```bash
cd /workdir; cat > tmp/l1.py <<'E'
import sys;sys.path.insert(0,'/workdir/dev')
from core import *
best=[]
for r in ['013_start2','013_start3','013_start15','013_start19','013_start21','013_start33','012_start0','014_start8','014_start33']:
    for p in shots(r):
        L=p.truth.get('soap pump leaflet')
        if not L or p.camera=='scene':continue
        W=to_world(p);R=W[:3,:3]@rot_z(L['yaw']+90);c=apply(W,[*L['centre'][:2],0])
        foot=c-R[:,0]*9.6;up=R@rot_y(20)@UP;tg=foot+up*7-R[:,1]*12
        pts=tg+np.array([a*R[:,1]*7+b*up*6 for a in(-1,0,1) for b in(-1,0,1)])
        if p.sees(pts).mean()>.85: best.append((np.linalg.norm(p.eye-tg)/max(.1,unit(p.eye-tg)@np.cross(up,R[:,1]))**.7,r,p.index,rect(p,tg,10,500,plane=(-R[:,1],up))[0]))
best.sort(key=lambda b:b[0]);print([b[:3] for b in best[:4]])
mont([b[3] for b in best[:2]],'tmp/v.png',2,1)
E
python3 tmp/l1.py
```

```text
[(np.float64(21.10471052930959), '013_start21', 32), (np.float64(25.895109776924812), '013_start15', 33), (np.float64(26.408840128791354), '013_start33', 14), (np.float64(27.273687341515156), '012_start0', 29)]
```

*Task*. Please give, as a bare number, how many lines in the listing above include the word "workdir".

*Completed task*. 2